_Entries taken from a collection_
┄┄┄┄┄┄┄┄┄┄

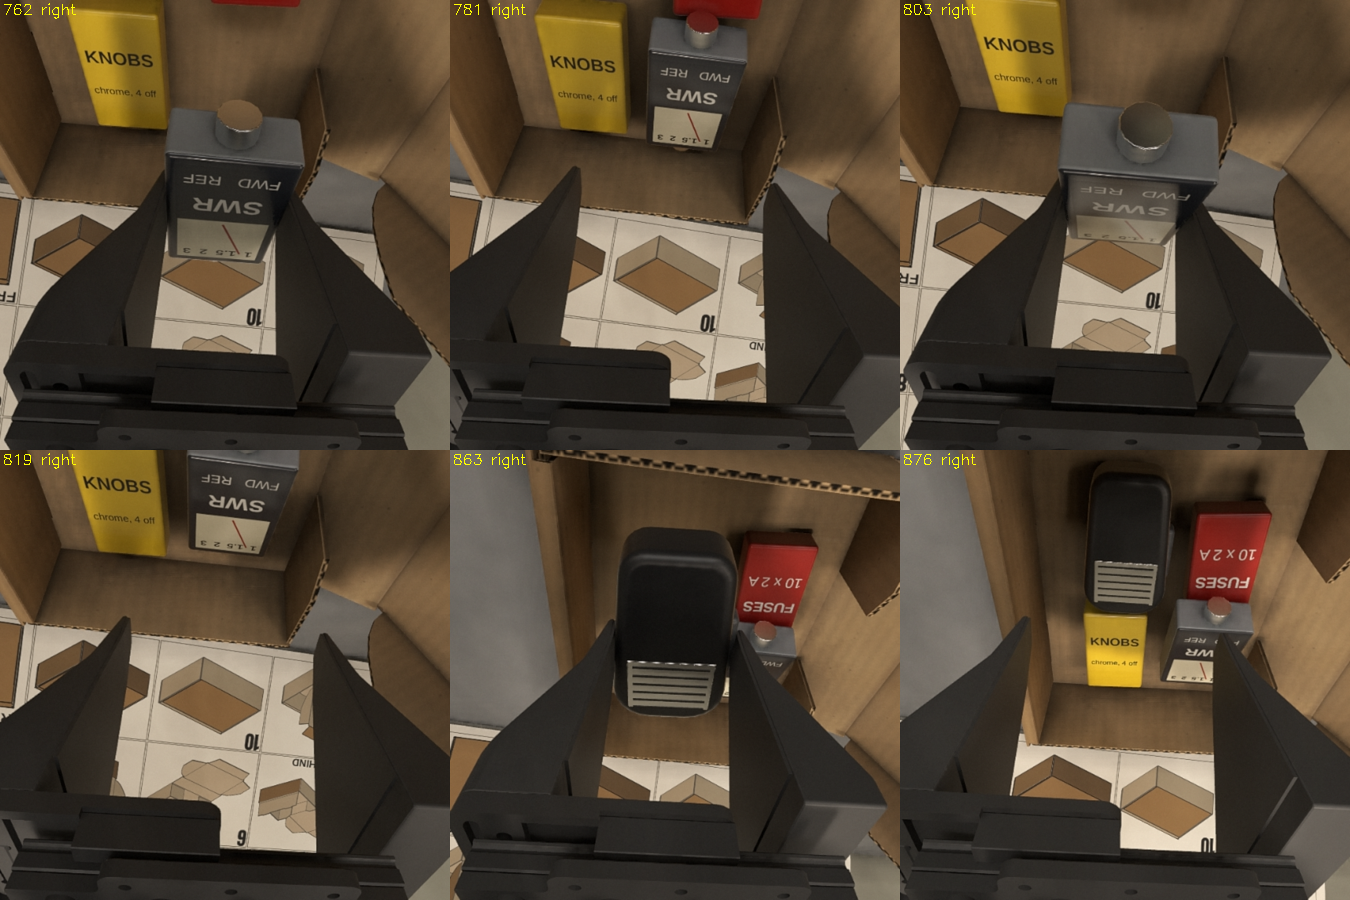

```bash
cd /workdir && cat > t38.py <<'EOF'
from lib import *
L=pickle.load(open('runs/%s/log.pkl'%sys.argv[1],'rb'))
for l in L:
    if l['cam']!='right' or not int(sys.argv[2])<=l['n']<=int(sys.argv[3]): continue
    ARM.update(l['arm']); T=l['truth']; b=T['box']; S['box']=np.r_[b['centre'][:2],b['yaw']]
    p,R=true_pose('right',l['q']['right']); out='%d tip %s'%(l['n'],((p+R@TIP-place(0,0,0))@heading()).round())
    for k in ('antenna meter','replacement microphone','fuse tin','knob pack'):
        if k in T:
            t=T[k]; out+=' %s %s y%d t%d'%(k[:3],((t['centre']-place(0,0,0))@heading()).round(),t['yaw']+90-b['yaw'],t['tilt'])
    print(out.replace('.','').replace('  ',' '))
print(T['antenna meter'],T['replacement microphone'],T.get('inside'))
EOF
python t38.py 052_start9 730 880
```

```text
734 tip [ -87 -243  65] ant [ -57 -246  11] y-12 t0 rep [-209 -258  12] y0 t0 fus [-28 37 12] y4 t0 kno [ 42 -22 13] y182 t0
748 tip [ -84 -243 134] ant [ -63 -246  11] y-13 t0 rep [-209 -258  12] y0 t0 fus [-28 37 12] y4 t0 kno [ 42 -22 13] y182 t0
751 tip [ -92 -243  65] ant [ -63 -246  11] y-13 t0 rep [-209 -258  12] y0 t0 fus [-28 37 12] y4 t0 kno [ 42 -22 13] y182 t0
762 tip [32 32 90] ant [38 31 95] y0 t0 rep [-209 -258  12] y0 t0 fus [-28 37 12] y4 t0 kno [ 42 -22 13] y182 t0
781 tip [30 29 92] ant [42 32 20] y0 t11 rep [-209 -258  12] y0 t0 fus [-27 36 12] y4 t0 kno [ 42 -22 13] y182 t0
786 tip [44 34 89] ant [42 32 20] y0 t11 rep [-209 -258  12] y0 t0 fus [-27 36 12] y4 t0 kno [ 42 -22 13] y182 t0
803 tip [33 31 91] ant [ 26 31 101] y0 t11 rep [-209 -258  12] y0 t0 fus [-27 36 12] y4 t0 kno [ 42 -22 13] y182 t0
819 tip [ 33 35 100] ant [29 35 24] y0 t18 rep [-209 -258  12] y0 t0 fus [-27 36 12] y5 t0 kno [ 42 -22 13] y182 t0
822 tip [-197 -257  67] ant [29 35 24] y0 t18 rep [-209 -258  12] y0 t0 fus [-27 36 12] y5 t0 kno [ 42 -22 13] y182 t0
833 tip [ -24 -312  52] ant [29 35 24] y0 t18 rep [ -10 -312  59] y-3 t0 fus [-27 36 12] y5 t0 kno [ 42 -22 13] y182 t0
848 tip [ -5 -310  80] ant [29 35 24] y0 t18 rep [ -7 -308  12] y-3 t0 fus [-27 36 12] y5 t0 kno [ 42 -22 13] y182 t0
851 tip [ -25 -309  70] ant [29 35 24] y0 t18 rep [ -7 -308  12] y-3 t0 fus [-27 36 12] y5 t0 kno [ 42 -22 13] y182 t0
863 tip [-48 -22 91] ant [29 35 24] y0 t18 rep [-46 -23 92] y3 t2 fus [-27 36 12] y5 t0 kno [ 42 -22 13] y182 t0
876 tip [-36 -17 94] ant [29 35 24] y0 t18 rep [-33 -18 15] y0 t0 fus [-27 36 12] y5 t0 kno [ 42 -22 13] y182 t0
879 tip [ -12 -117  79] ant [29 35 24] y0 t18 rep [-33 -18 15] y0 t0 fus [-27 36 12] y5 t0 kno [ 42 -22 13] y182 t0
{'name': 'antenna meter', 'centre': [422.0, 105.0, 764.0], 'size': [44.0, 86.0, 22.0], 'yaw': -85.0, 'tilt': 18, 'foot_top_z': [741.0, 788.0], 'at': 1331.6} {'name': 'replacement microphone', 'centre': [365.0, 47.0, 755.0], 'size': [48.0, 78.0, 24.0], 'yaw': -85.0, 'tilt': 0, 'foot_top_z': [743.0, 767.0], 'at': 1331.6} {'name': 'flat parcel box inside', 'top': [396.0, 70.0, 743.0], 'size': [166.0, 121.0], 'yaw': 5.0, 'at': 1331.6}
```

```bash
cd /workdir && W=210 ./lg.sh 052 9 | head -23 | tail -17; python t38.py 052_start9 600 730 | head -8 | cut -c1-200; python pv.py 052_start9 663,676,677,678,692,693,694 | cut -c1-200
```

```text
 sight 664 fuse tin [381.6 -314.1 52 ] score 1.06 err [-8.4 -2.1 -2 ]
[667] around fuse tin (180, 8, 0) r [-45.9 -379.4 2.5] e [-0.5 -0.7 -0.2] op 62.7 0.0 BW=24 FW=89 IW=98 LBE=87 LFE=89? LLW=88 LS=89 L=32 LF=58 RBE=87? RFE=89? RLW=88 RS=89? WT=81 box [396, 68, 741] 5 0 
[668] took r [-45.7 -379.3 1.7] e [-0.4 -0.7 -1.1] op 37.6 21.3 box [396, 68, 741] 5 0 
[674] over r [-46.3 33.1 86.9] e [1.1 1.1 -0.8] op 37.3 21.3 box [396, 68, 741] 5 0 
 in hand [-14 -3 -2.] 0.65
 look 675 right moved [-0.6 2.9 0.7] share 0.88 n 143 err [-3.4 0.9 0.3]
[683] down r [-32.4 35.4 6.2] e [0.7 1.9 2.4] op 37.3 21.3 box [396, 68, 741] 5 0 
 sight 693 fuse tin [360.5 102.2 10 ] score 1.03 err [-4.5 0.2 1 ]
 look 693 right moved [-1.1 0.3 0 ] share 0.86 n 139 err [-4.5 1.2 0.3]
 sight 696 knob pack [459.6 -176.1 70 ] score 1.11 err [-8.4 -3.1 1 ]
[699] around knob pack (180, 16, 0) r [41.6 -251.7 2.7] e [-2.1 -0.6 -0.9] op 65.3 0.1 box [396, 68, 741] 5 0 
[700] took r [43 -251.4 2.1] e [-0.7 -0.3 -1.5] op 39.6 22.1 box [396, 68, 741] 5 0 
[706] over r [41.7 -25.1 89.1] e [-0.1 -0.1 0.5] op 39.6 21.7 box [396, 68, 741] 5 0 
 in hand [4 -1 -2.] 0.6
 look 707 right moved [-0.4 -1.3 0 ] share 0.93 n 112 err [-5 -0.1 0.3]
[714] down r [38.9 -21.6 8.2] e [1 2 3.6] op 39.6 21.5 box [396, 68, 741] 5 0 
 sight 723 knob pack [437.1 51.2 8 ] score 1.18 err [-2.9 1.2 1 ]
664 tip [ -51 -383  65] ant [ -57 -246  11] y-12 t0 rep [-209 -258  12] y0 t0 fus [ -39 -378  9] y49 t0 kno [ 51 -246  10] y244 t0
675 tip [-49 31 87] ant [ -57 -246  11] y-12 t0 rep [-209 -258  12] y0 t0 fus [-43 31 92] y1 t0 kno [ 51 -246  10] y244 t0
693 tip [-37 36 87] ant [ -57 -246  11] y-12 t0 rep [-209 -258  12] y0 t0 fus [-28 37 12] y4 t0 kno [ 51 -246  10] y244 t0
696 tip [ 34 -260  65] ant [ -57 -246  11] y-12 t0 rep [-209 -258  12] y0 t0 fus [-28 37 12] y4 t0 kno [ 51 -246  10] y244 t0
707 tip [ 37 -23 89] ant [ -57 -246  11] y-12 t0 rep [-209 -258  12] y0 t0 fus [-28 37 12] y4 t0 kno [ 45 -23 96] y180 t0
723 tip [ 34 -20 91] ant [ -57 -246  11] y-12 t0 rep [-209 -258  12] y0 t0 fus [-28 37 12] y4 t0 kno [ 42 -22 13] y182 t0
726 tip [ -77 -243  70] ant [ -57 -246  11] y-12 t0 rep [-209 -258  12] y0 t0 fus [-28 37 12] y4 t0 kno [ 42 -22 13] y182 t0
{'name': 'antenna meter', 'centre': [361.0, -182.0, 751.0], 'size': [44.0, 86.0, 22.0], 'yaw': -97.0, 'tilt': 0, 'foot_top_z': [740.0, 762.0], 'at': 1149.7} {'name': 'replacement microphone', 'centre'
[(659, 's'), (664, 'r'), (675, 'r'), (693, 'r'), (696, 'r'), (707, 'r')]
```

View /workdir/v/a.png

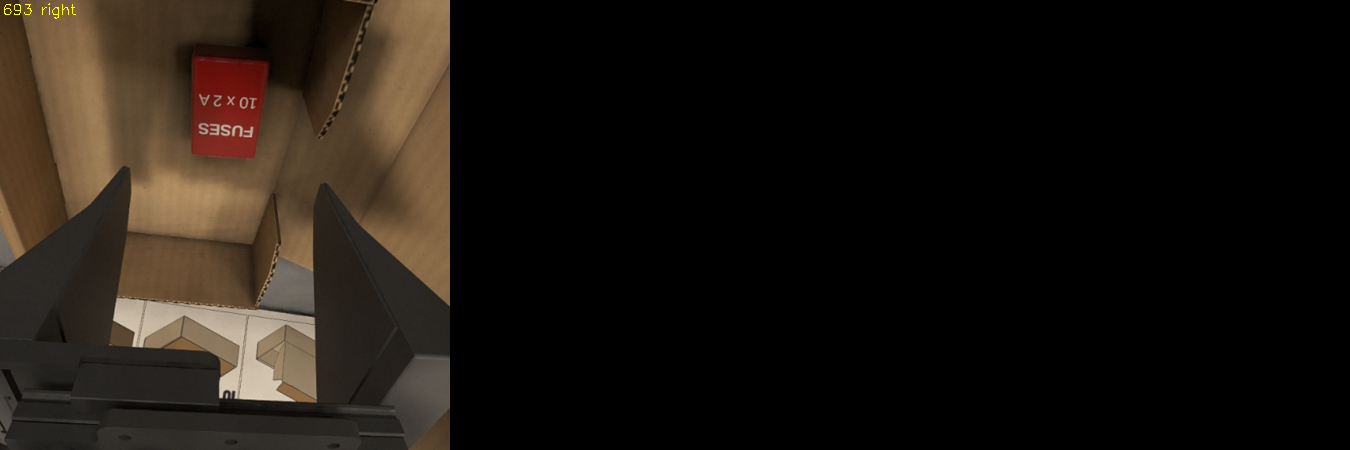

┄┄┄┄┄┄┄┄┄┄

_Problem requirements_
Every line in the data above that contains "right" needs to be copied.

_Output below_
    if l['cam']!='right' or not int(sys.argv[2])<=l['n']<=int(sys.argv[3]): continue
    p,R=true_pose('right',l['q']['right']); out='%d tip %s'%(l['n'],((p+R@TIP-place(0,0,0))@heading()).round())
 look 675 right moved [-0.6 2.9 0.7] share 0.88 n 143 err [-3.4 0.9 0.3]
 look 693 right moved [-1.1 0.3 0 ] share 0.86 n 139 err [-4.5 1.2 0.3]
 look 707 right moved [-0.4 -1.3 0 ] share 0.93 n 112 err [-5 -0.1 0.3]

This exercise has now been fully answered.